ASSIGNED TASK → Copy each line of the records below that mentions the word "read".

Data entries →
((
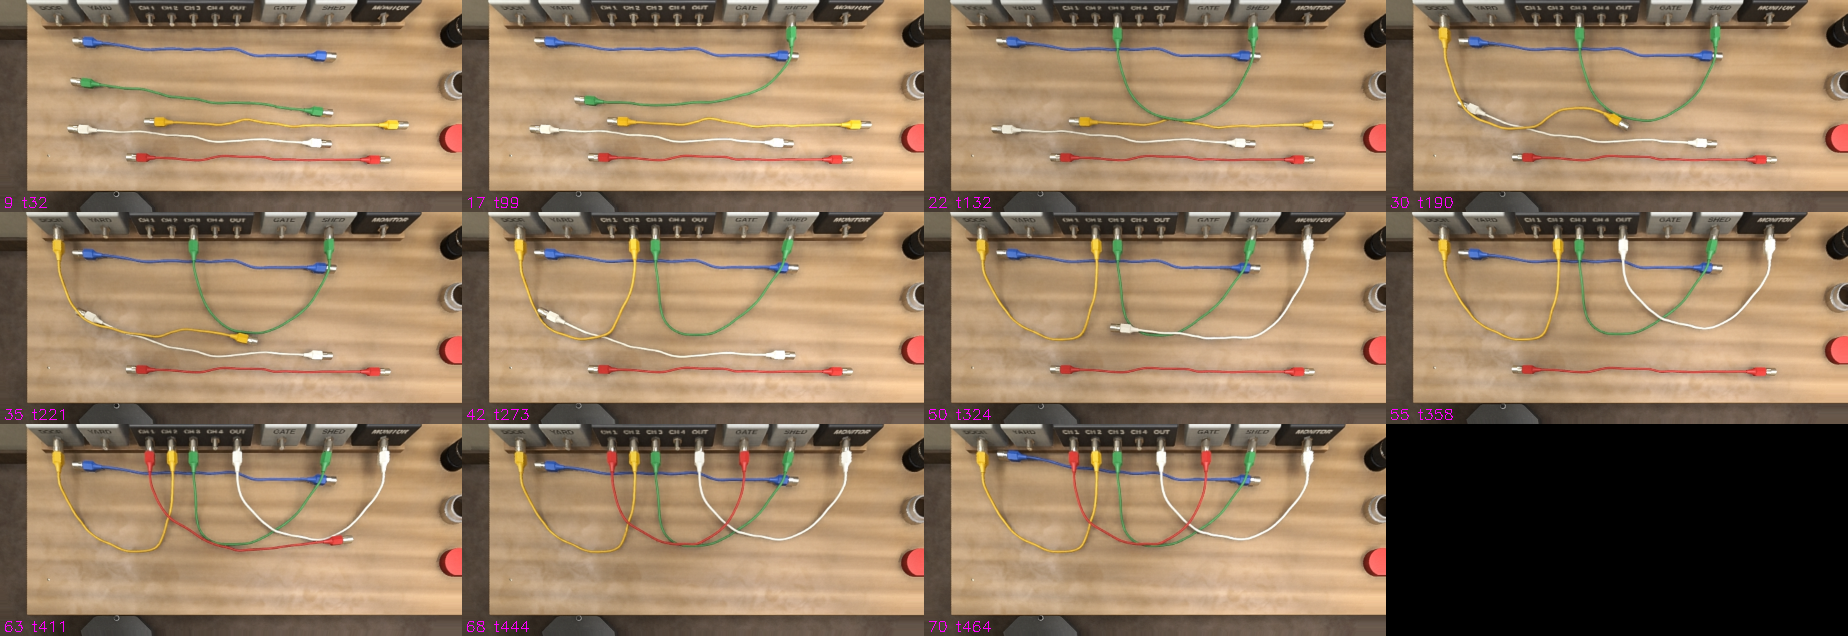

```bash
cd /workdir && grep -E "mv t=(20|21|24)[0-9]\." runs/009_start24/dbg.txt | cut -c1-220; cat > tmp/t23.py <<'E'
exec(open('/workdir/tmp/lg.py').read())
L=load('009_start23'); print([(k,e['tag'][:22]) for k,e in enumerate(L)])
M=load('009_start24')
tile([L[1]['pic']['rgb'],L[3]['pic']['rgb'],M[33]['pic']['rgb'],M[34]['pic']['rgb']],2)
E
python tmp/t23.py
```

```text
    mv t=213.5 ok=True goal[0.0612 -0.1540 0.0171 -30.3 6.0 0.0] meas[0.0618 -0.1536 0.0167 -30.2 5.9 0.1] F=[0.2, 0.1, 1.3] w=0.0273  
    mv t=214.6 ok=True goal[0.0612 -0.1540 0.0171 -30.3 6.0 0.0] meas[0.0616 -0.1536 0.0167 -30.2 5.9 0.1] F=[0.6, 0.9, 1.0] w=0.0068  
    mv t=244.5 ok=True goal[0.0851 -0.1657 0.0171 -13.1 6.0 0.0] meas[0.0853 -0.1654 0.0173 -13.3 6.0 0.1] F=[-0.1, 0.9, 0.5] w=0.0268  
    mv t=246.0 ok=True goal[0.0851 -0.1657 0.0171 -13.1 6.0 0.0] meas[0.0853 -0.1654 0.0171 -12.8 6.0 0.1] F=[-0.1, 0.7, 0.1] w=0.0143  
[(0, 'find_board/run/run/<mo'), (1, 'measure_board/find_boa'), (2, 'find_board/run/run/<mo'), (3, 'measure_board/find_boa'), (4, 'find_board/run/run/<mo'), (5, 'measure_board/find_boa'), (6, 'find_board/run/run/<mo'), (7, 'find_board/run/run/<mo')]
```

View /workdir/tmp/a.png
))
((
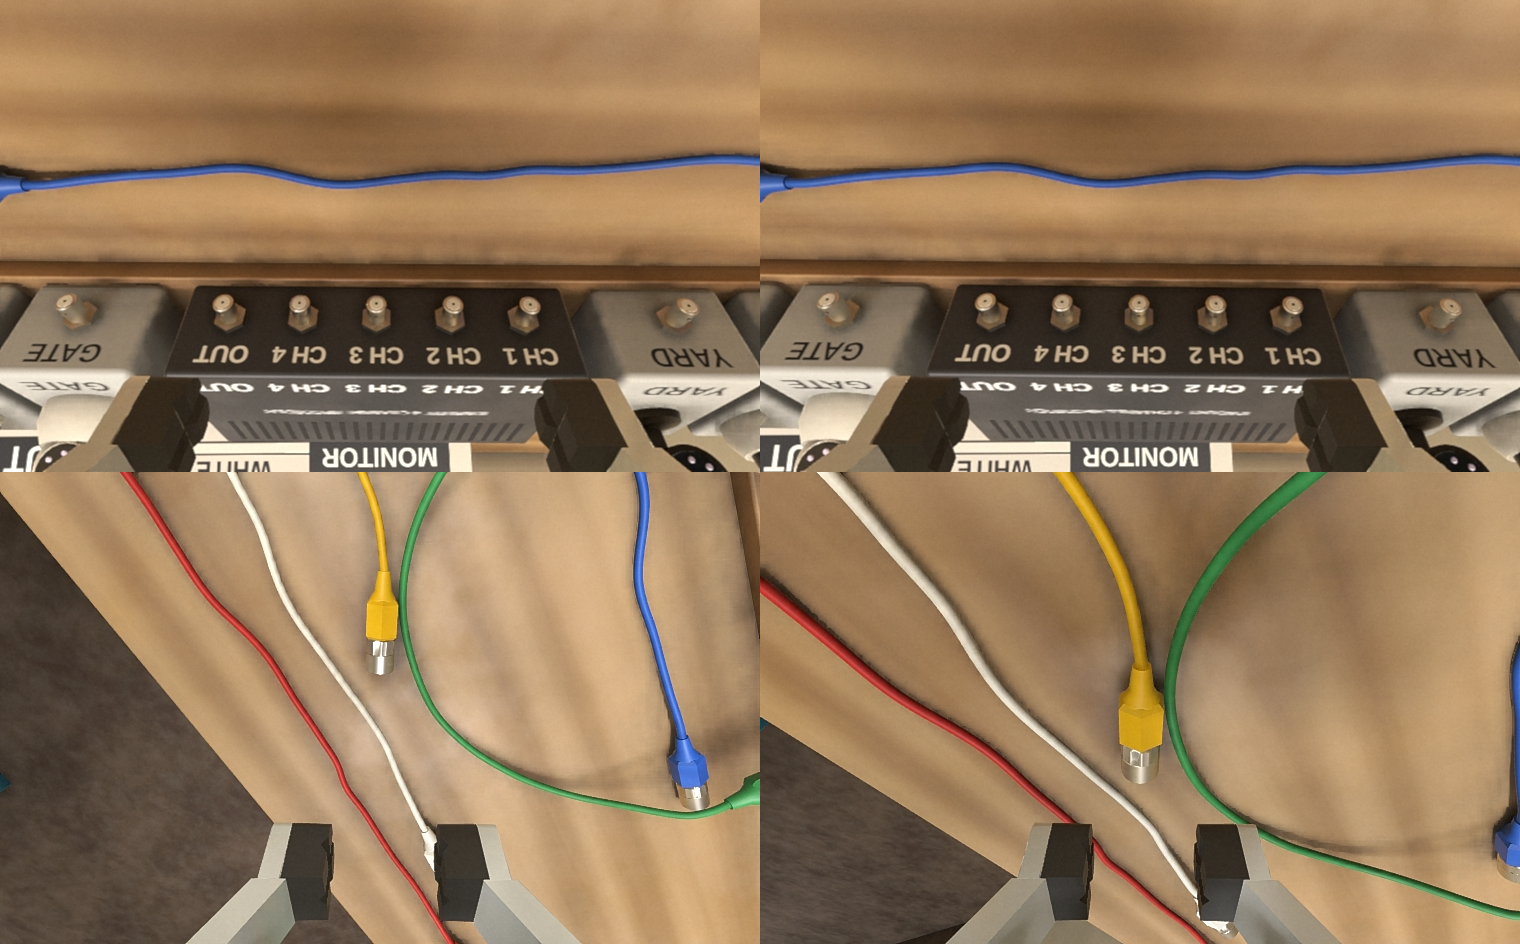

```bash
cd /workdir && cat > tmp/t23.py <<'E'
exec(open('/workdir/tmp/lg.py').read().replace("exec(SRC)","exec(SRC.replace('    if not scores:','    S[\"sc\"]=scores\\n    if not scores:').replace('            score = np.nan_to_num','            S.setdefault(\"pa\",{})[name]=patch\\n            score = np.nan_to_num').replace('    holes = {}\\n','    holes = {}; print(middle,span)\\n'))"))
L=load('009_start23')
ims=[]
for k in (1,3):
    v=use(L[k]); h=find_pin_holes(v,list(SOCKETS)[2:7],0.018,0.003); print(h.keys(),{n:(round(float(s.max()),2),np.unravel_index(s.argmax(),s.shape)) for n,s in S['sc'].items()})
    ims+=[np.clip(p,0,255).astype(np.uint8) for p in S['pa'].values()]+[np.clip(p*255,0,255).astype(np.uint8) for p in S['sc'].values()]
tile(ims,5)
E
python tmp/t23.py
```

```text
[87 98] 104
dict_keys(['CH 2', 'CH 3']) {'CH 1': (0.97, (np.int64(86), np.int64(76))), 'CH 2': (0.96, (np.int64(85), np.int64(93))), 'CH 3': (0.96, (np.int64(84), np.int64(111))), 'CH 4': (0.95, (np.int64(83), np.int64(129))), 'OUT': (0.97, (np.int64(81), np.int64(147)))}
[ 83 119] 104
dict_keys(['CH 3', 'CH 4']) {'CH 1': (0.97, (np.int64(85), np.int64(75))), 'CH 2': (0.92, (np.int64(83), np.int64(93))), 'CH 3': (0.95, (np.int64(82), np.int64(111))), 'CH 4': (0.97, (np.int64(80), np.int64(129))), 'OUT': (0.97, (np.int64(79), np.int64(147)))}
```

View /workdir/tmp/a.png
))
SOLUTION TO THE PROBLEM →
exec(open('/workdir/tmp/lg.py').read())
exec(open('/workdir/tmp/lg.py').read().replace("exec(SRC)","exec(SRC.replace('    if not scores:','    S[\"sc\"]=scores\\n    if not scores:').replace('            score = np.nan_to_num','            S.setdefault(\"pa\",{})[name]=patch\\n            score = np.nan_to_num').replace('    holes = {}\\n','    holes = {}; print(middle,span)\\n'))"))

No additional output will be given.